The International Maritime Organization ( IMO) has officially adopted its first global safety code governing autonomous commercial vessels, establishing an international regulatory baseline for ships operating via artificial intelligence and remote shore centers.
The International Code of Safety for Maritime Autonomous Surface Ships, known as the MASS Code, was finalized Friday at the conclusion of the 111th session of the IMO’s Maritime Safety Committee held in London. The newly minted framework aims to safely integrate remote-controlled and crewless cargo ships into international shipping lanes while ensuring they maintain structural, environmental, and security standards identical to conventional crewed vessels.
The voluntary code applies strictly to cargo ships regulated under the International Convention for the Safety of Life at Sea and is slated to take effect on July 1, 2026. Maritime officials said the non-mandatory phase will allow member states to test and refine the rules before they are formally institutionalized as binding global law.
"This landmark achievement positions IMO at the forefront of regulating emerging technologies, demonstrating the organization’s ability to anticipate and shape the future of shipping," said IMO Secretary-General Arsenio Dominguez following the standard committee vote.

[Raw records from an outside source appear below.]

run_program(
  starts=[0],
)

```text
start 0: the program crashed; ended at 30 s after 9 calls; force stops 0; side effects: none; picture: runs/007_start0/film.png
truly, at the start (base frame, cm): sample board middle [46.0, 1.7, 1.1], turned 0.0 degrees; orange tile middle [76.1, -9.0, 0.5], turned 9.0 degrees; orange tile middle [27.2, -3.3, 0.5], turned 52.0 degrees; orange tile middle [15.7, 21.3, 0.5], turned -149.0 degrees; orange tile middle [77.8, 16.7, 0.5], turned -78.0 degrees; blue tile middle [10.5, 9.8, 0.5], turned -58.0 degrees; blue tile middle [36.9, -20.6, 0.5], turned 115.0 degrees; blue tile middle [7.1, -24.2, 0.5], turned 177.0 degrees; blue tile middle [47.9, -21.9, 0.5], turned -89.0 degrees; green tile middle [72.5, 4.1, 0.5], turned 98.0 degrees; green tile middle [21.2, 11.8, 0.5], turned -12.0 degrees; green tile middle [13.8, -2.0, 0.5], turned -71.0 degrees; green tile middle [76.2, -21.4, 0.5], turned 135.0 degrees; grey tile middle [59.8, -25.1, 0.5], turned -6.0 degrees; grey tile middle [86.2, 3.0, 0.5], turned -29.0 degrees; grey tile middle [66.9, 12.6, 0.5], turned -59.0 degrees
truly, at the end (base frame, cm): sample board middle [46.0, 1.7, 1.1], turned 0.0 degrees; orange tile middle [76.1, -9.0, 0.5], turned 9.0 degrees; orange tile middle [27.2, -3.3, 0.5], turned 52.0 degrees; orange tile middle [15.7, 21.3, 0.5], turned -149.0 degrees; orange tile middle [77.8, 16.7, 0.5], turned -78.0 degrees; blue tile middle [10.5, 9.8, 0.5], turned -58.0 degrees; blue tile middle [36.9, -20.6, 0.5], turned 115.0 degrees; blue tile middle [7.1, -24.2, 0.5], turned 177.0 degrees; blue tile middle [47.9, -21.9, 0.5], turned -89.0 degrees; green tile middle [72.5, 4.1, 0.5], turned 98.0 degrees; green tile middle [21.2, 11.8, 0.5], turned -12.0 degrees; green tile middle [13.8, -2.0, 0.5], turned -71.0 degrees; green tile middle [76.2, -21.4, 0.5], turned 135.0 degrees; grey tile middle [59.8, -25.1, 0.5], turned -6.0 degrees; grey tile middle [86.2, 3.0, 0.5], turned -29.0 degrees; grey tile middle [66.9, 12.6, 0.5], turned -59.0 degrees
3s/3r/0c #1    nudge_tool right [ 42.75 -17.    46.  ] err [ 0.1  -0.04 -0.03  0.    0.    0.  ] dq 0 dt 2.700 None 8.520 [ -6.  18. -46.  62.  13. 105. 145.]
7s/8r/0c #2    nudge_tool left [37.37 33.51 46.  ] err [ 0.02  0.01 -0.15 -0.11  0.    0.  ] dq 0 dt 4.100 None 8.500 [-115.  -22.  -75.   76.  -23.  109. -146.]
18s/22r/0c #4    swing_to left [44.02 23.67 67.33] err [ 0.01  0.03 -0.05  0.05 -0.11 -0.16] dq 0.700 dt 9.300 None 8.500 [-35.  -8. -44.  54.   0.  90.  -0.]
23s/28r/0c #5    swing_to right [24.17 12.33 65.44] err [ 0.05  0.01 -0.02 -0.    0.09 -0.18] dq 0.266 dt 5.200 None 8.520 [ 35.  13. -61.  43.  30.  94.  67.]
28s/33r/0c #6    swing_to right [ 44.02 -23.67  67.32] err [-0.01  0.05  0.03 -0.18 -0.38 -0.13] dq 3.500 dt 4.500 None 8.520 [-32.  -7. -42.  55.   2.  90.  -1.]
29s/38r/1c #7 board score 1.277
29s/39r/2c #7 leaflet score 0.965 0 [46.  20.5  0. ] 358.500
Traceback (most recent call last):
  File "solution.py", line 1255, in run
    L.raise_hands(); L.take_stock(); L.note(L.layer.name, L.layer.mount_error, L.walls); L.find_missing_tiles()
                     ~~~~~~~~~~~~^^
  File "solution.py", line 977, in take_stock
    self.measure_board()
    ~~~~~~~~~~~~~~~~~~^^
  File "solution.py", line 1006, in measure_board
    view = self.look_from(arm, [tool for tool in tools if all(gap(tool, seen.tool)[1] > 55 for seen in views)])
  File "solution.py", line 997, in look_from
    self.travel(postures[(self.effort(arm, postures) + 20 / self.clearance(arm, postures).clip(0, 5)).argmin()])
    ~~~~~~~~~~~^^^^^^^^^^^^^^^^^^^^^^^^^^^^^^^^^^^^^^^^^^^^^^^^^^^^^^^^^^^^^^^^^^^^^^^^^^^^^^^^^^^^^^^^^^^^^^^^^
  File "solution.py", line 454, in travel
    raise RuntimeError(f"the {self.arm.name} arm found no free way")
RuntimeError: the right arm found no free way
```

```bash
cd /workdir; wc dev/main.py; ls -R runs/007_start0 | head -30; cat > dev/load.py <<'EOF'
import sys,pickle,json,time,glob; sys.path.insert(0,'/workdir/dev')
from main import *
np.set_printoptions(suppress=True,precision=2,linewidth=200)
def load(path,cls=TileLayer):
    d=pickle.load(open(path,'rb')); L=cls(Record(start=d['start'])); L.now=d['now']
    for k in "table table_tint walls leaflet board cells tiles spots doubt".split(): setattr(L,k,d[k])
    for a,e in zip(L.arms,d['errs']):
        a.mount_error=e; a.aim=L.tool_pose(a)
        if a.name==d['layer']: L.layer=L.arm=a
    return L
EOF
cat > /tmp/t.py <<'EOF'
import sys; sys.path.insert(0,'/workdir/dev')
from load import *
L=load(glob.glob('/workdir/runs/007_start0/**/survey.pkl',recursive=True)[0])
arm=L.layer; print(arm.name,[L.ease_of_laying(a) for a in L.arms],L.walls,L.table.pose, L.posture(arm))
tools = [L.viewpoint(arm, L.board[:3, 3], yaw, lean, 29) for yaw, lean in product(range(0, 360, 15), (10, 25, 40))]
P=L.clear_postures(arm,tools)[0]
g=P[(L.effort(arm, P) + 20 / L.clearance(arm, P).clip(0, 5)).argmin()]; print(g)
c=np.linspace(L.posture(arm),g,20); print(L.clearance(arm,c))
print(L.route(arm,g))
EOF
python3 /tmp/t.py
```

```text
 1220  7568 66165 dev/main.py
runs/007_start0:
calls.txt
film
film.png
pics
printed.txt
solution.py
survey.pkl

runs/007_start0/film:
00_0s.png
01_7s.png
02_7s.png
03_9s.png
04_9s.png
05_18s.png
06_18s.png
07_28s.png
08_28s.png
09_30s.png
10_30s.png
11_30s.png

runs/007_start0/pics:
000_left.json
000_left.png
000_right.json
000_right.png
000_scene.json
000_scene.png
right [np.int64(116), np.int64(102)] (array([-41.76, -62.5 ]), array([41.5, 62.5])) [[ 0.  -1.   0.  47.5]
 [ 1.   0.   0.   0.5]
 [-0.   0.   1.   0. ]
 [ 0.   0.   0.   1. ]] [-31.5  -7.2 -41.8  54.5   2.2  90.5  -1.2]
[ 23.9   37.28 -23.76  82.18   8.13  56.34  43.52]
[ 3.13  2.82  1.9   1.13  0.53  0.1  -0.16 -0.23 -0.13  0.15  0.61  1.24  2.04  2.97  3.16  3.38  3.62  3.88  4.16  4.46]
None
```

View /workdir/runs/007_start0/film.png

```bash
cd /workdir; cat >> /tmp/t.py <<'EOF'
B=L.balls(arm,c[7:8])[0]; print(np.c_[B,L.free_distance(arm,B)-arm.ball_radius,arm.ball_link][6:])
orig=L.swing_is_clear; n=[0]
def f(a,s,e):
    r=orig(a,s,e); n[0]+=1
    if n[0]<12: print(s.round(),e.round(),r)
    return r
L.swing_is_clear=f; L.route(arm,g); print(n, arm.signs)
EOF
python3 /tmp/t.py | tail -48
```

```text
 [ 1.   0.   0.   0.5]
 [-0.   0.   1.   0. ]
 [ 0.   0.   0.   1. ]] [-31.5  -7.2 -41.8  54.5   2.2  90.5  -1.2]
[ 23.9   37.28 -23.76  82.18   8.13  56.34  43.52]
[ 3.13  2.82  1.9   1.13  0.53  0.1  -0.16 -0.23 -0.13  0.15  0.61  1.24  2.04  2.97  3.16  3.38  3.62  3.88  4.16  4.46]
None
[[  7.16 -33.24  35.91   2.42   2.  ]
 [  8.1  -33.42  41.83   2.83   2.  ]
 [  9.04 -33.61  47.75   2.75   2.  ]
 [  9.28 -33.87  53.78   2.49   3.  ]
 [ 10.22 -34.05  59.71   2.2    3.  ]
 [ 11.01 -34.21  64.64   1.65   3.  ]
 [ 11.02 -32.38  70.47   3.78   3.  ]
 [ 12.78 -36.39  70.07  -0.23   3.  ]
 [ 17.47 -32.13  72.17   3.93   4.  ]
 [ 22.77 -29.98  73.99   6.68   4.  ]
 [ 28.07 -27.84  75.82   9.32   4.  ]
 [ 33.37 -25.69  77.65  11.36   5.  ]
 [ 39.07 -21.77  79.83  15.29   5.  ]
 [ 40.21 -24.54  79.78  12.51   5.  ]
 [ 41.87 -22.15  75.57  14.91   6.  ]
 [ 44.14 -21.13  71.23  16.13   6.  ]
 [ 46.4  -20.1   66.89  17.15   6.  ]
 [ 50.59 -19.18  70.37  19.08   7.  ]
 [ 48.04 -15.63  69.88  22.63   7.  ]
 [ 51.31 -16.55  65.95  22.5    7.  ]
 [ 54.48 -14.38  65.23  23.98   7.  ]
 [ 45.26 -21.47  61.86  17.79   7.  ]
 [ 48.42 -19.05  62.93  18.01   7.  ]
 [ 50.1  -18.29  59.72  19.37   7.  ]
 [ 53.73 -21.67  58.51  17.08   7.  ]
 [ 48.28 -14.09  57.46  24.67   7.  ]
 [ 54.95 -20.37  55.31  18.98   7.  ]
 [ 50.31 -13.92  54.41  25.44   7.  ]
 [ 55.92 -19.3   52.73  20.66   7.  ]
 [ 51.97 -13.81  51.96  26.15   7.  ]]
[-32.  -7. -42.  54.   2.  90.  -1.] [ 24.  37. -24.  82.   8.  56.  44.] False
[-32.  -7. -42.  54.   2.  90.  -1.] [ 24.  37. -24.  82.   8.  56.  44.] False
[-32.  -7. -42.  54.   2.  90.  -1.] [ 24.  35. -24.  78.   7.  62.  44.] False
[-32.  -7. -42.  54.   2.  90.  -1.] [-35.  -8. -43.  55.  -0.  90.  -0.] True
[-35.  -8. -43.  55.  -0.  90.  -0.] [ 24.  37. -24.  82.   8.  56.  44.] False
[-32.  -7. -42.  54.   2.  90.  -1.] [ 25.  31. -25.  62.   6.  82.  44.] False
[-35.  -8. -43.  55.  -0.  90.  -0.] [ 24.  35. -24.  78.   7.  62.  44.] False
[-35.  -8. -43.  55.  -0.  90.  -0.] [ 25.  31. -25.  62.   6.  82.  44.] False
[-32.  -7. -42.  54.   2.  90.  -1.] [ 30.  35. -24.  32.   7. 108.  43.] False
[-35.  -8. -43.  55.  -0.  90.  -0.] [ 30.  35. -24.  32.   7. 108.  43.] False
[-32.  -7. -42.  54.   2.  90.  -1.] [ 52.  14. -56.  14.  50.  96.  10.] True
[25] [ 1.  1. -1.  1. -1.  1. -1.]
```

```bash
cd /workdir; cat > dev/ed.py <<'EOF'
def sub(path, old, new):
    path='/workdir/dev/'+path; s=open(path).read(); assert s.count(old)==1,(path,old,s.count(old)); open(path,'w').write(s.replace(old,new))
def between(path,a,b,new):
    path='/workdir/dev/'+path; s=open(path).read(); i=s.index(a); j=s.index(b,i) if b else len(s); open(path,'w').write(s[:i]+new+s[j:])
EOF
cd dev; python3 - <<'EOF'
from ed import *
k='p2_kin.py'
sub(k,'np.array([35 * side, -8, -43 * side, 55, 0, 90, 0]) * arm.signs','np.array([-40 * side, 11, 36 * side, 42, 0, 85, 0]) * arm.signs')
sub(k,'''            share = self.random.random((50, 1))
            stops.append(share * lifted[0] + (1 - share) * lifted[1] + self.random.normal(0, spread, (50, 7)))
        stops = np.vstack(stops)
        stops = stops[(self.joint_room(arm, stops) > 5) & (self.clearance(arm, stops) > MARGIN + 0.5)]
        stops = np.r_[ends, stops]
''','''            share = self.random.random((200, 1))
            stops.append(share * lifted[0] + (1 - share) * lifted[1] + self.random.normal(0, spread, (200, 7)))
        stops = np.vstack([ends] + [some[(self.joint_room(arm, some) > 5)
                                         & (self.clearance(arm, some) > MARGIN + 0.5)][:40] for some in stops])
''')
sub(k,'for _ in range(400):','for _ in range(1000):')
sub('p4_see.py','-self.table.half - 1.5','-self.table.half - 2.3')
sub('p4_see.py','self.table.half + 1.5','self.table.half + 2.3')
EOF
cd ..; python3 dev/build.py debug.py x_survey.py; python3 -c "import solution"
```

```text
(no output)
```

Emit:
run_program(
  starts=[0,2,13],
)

Dominguez emphasized that while the code accelerates technological innovation, accountability and human oversight remain fundamental tenets of the new framework.
Under the code's strict provisions, an operational vessel is classified as autonomous if its shipboard software is verified to safely execute navigational commands without onboard human intervention. Though fully uncrewed ocean crossings remain limited, successful localized trials have multiplied worldwide, prompting regulators to address legal gaps in standard navigation, cybersecurity, connectivity, and open-ocean search and rescue operations.
Crucially, the MASS Code mandates that a designated captain or master retains absolute legal responsibility for the vessel at all times, regardless of whether that captain is physically stationed on the bridge or monitoring the ship from a land-based Remote Operations Centre.
The code’s structural roadmap anticipates an incremental transition toward mandatory global enforcement. The Maritime Safety Committee plans to re-establish its specialized working group in December 2026 to launch an Experience-Building Phase using data gathered from initial voluntary rollouts. Formal drafting of a legally binding mandatory code is projected for 2028, with full expected adoption by July 1, 2030, and a hard entry-into-force date set for January 1, 2032.
Beyond the autonomous shipping breakthrough, the committee issued a formal resolution tackling the geopolitical crisis in the Middle East, calling on member nations to assist in the safe evacuation of international seafarers and cargo vessels currently trapped within the Persian Gulf and the Strait of Hormuz. The body urged immediate states to set up remote emergency helplines, distribute essential provisions, and expedite crew rotations for stranded maritime workers.
The 10-day assembly, chaired by Theofilos Mozas of Greece, also moved to clarify safety parameters for the industry's ongoing decarbonization transition. Regulators approved new interim safety guidelines for utilizing volatile ammonia cargo as primary ship fuel, alongside finalized crew training standards for handling both ammonia and methyl/ethyl alcohols.
Coastal tracking networks are also slated for significant structural overhauls. The committee approved pending SOLAS amendments that will guarantee coastal states free access to standard Long-Range Identification and Tracking position data. Maritime authorities noted the policy eliminates long-standing financial barriers, allowing developing coastal nations to better track illicit shipping, manage environmental pollution risks, and accelerate localized search-and-rescue response times.
In a parallel security upgrade targeting malicious maritime interference, the committee adopted a resolution integrating the advanced VHF Data Exchange System into the global regulatory architecture to eventually replace the legacy Automatic Identification System. Scheduled to become standard by January 2028, the upgraded communication network adds data authentication protocols explicitly engineered to neutralize electronic signal spoofing across commercial shipping routes.
Editor's Note: The newly adopted MASS Code applies specifically to commercial cargo vessels governed under Chapter 1 of the International Convention for the Safety of Life at Sea (SOLAS).